I'm not certain what's grammatically correct in English anymore... Maybe we are all an "it"

July 14, 2017


Well, I guess I should clarify a bit here... I think it's kind of weird to refer directly to a person as "it", I'm more thinking of a situation where you have the concept of a person (think "perpetrator" or something) but perhaps don't know what they look like at all. Like, where not just the gender is unknown, but the person is totally unknown...

It's hard to describe, but I've just now recalled a concrete example: There's a specific instance where I heard this sort of thing, in Ninja Gaiden 2: Our superninja protagonist is killing left and right on the "flying fortress" Daedalus, while his female accomplice is in some other part of the Daedalus, causing trouble with a rocket launcher. Over the intercom, a voice says that that two hostiles have been identified aboard the Daedalus: there's a "class A ninja", and there's a person with a rocket launcher. The guy on the intercom says he's trying to get a better look on the cameras... then he realizes what he sees and says 「女だ!」 which was translated as "It's a woman!"

I'd have to check that to make sure 100% that's what's said, but that example is probably where I got the idea here.

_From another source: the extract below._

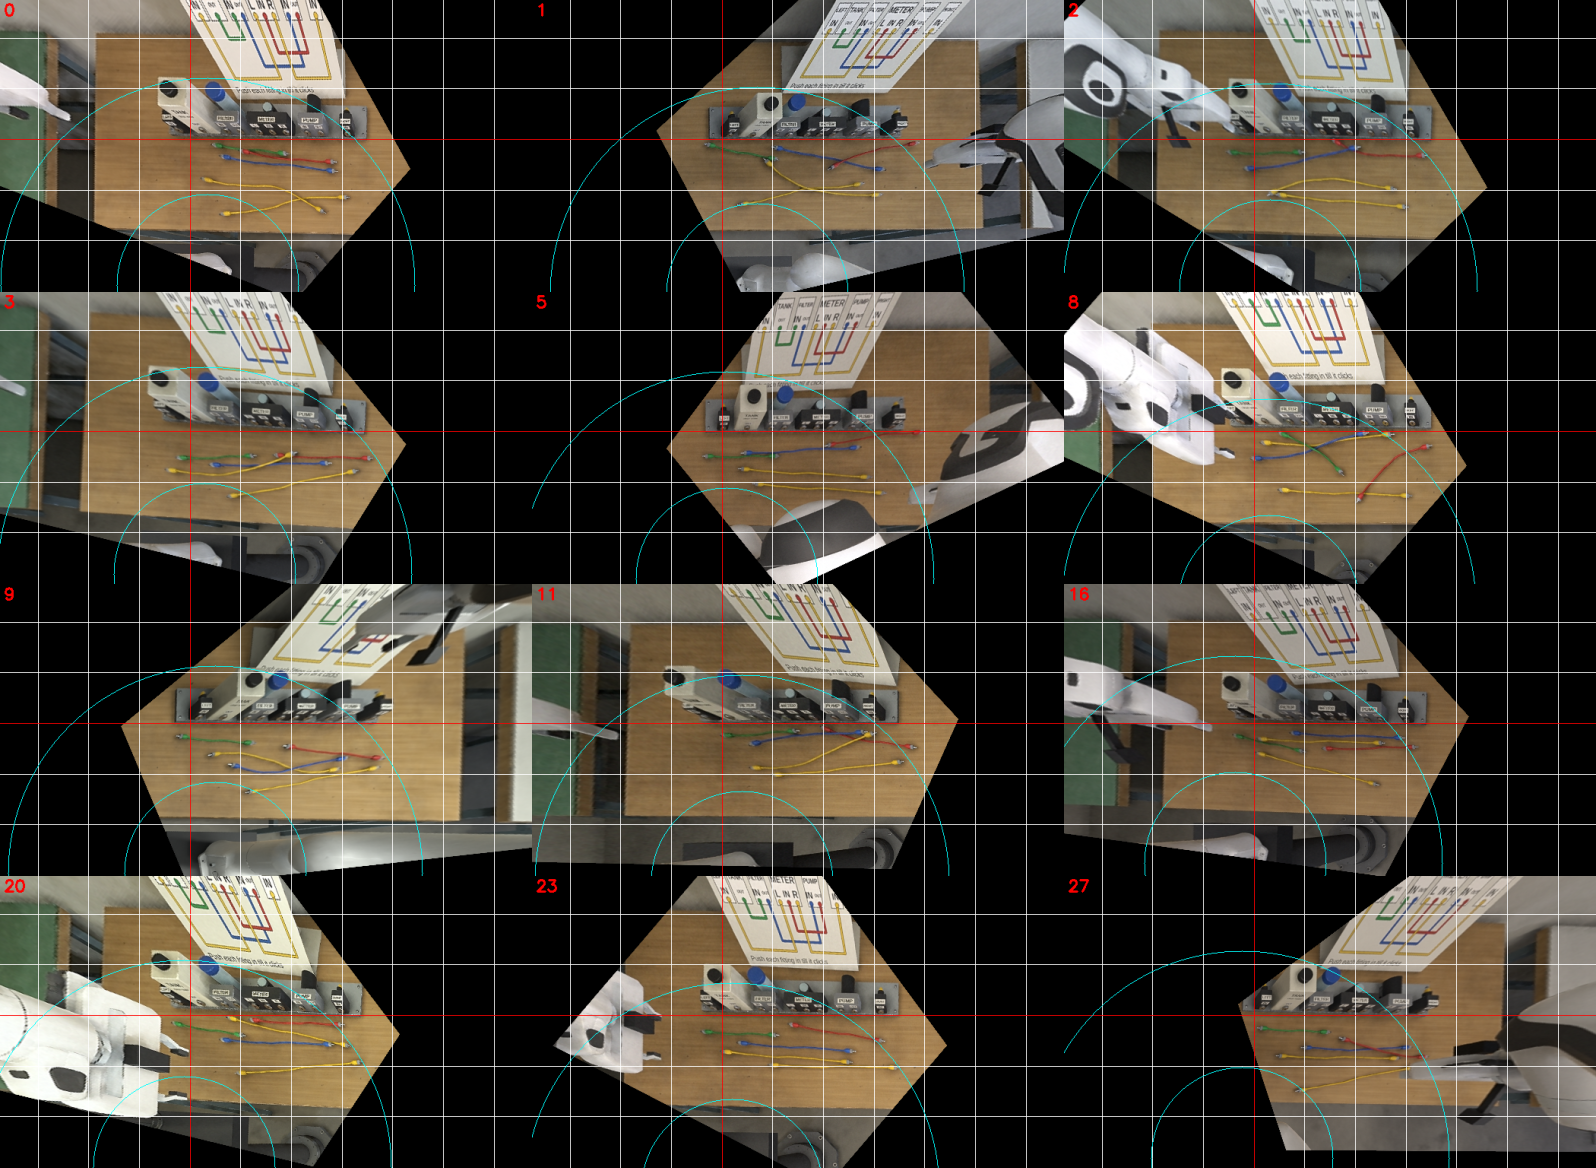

I think in that sort of case, "it" isn't referring directly to the person but referring to the concept of the person, like an abbreviation of "the hostile is a woman" or "it's a woman who is blowing this aircraft up with a rocket launcher"

July 14, 2017


There also to common response to a knock at the door "who is it?".

In both cases, the speaker does not consider the unknown person to be a thing.

September 12, 2017


The translation is "I am (a) woman" not "It's a woman" so I don't know what you guys are on??

March 12, 2019


Calling a person "it" seems rude to me in English. At the very least, she's a woman would be better.

March 2, 2019


In the following exchange, no native English speaker would substitute "she" for "it."

A: "Someone's coming up the street." B: "Who is it?" A: "It is a woman."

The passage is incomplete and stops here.